Na área do Distrito de São Sebastião do Sul, Vila de Perdiz Grande, Município de Curitibanos, no alto da Serra do Espigão, o reinado era de antigos farroupilhas e maragatos, dentre eles os irmãos Elias de Morais e Bonifácio Morais, que tiveram suas terras expoliadas pelos "bendegós" promovidos pleo governo catarinense.
A eles juntaram-se integrantes da família Sampaio que, ao lado de membros da família dos Almeida, dos Vidal, dos Crespo, dos Paes de Farias, dos Lima, dos Rocha e outros, eram inimigos do Coronel Albuquerque. Ali, junto a Canhada Funda do Arroio Caraguatá, elegeram uma menina, de apenas 13 anos de idade - Maria Rosa - como Comandante Suprema do Exército Encantado de São Sebastião, naquele momento criado para defender a honra cabloca dos agressores militares.
Tomando conhecimento da nova concentração, o Exército procedeu o reforço da expedição e a substituição do comando, de Pires para o Tenente Coronel José Capitulino Gomes Gameiro, que imediatamente ordenou um ataque frontal a Caraguatá, com mais de 700 homens. Os cablocos não se intimidaram e revidaram, sendo vitoriosos nos combates de corpo-a-corpo do dia 9 de Março ewm mais uma desarticulada e desastrosa investida militar.
Os corpos dos soldados mortos toram pendurados, enforcados, em galhos de pinheiros, para que o odor do putrefamento ao ar livre, afastasse novas tentativas de ataque. A tropa derrotada recuou novamente para Calmon.

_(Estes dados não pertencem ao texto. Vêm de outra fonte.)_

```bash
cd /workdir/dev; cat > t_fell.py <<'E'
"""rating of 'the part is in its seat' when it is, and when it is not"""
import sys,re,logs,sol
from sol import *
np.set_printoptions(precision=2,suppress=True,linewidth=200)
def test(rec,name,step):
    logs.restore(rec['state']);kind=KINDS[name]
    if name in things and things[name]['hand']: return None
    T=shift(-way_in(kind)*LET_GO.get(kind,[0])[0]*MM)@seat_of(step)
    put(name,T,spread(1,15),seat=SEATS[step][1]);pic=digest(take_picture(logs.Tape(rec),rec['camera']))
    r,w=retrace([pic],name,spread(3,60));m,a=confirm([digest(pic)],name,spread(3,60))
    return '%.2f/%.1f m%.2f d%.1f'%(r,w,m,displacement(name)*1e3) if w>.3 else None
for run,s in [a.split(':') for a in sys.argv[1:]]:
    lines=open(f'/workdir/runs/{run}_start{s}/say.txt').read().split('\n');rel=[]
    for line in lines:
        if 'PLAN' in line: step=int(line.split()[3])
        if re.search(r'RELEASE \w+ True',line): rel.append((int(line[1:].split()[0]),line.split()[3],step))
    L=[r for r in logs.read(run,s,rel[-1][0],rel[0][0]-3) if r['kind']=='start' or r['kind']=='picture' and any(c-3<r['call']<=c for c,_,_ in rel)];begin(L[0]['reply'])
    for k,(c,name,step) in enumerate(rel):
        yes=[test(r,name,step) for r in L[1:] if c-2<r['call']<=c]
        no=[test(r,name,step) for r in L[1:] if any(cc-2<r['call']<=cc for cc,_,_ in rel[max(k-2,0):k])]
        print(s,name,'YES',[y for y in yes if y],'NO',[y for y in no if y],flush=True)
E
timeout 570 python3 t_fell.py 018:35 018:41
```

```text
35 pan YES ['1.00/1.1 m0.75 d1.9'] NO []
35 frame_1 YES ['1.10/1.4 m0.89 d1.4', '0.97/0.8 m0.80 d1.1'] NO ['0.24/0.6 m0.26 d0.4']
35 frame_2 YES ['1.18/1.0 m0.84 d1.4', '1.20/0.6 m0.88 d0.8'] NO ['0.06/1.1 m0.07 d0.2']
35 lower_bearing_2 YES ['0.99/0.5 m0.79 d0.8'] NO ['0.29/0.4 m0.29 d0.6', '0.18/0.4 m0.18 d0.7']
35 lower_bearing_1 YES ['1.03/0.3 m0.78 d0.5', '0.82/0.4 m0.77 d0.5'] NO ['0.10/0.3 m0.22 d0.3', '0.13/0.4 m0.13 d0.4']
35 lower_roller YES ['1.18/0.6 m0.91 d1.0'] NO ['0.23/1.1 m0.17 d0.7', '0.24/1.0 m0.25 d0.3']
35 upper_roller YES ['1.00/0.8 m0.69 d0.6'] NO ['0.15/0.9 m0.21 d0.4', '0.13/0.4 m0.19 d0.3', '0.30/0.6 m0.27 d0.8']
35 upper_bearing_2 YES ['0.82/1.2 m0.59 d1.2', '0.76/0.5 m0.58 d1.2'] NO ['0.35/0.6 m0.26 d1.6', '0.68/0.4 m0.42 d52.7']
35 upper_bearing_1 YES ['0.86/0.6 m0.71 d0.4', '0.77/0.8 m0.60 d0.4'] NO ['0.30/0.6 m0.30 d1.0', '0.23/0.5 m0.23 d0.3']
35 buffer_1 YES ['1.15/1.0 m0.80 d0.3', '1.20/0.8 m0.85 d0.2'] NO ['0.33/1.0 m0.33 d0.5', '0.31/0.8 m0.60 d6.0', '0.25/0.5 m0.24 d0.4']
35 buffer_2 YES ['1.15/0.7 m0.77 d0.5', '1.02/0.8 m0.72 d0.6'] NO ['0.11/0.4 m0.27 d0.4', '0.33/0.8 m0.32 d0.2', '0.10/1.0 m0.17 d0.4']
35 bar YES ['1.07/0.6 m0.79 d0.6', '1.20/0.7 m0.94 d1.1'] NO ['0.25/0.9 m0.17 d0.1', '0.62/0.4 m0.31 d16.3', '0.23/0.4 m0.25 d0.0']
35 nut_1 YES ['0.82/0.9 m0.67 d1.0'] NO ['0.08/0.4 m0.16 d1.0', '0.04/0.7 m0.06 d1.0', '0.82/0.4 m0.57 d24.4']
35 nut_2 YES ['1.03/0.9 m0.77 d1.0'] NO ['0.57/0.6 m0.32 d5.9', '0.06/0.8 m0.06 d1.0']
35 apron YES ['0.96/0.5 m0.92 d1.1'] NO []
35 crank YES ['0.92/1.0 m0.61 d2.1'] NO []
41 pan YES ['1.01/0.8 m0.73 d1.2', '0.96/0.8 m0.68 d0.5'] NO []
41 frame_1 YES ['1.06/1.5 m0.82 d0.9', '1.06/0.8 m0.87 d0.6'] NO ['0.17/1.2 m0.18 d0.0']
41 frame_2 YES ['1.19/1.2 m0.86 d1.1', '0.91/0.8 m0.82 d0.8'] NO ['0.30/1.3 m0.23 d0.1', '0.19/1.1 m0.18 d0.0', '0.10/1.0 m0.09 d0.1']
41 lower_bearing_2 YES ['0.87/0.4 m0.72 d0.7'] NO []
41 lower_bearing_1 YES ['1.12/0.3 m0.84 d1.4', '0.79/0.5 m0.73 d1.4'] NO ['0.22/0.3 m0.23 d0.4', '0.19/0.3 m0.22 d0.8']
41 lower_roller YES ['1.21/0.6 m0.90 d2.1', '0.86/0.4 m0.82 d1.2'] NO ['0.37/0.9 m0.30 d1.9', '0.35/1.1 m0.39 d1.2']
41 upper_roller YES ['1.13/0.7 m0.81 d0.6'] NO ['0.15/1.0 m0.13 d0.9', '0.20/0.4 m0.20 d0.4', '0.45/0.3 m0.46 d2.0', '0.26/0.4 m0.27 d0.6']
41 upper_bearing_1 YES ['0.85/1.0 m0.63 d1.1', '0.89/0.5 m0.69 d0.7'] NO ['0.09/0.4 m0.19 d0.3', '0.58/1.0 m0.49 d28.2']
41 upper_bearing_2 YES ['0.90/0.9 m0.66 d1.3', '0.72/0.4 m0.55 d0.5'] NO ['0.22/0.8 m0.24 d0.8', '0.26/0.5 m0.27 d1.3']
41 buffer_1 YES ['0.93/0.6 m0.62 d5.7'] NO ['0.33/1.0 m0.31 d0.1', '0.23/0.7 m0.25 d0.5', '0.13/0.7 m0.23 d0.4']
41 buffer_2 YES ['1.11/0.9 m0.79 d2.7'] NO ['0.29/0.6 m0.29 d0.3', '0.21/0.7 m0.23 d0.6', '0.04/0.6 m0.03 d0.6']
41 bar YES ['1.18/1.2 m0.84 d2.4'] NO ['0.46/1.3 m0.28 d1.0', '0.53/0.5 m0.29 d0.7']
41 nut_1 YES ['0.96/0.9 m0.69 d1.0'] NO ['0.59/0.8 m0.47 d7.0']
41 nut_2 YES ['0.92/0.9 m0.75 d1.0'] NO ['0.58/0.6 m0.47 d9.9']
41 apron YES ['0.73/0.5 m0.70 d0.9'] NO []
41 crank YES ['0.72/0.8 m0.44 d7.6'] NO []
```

Em Caraguatá, as condições de vida salubre eram insatisfatórias. De pronto, ocorreu uma epidemia de febre tifóide, causando muitas mortes. A jovem Maria Rosa, tida como "vigem", ouvindo os líderes rebelados, decidiu empreender a retirada para a região do Timbó, descendo a Serra em direção a Bom Sossego, espalhando as famílias pelos redutos de Peras Brancas, São Pedro, Caçador Grande, Tamanduá, São Sebastião, Santo Antônio, Timbozinho e Vacas Brancas.
Organizou-se o Exército Encantado, inicialmente com 3 000 homens e 2 000 mulheres, com o Conselho de Comandantes, formado pelos líderes dos piquetes-de-briga e chefes-de-redutos, incluindo o Comandante-Geral Elias de Morais, José Aleixo Gonçalves, Eusébio Ferreira dos Santos, Antonio Tavares Júnior, Agostin Saraiva, o "Castelhano" (Sobrinho e Gumerindo Saraiva e de Aparício Saraiva, comandantes maragatos da Revolução Federalista de 1894), Olegário Ramos, Maria Rosa, Joaquim Germano, Conrado Gröbber, Francisco Alonso, Henrique Wolland, Benevenuto Luno, o "Venuto Baiano", este depois verificado como "Paranaense Infiltrado" para jogar a população cabloca catarinense contra o Exército, Sebastião dos Campos, Francisco Paes de Farias, o "Chico Ventura" e Adeotado Ramos, o "Deodato", que viria a ser o mais famoso "jagunço".
A União tratou de ampliar as tropas, chamando destacamentos gaúchos e nomeando o General Carlos Frederico de Mesquita para o comando. O segundo grande ataque ao Reduto de Caraguatá, anunciado à Nação como "vitória", na verdade, foi novo fracasso.
Na missão de extermínio, que juntou 3 000 soldados no Contestado, o Exército bombardeou e metralhou só espaços vazios. Isso não impediu que, em Maio, Mesquita anunciasse o fim da resistência Sertaneja e determinasse o retorno aos quartéis, deixando na região, para a estação do frio inverno que se aproximava, apenas um pequeno destacamento, sob comando do Capitão Matos Costa, ele que, fazendo amizades entre os cablocos, tentou pacificar a revolta e evitaar a organização de nova expedição militar, sem sucesso.